New Zealand Skydiving Plane Crashes, 13 Jump To Safety


All 13 passengers aboard a skydiving plane in New Zealand leapt from the aircraft after it experienced an apparent engine failure on Wednesday, before crashing into a lake.

According to Yahoo! News, police spokeswoman Kim Perks noted that there were six passengers and six crew members aboard the plane, as well as the pilot. No injuries were reported, despite the fact that only the skydiving instructors had strapped into their parachutes when the plane experienced trouble at 2,000 feet, shortly after takeoff.

“The plane just made a big bang and then it stopped,” Roy Clements, the chief executive of plane operator Skydive Taupo said. “The pilot told them to get out. He didn’t have to tell them twice.”

Each of the passengers, all overseas tourists, had been assigned an instructor for a tandem skydive, and had planned to jump at heights of 12,000 and 15,000 feet. When the plane stopped, each instructor had to quickly clip their passenger’s harness in four places before diving.

Clements said that everyone remained calm during the incident, possibly not understanding the extent of the danger they were in at the time. According to CBS News, all of the skydivers managed to maneuver their parachutes over the lake and land on the beach or shoreline.

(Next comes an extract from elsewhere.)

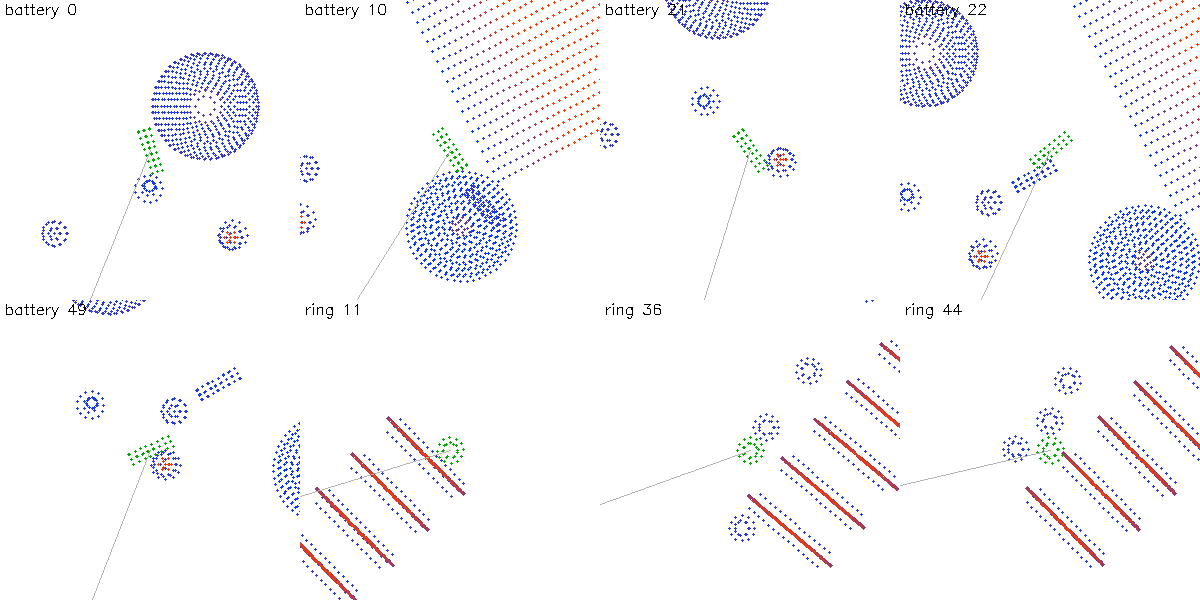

The plane, a New Zealand-built Pacific Aerospace Ltd. P-750 XL, crashed into Lake Taupo.

Robbie Graham, a local artist, was standing in front of the Wildwood Art Gallery, in the town of Waitahanui, when he spied the skydivers exiting the plane en masse. Though he didn’t witness the crash, he watched as the group landed, about a half a mile away from him.

“I saw all these people coming down, and I thought that was a crazy place to be coming down, that they would all end up in the lake,” he observed.

In 2013, a group of skydivers in Wisconsin narrowly escaped disaster after a mid-air collision between two planes. Despite their hurried exit and the loss of both aircraft, all 11 skydivers managed to reach the ground safely, as the Inquisitr previously reported.

Transportation accident investigators are on their way to the site in New Zealand, planning to investigate what caused the skydiving plane to crash.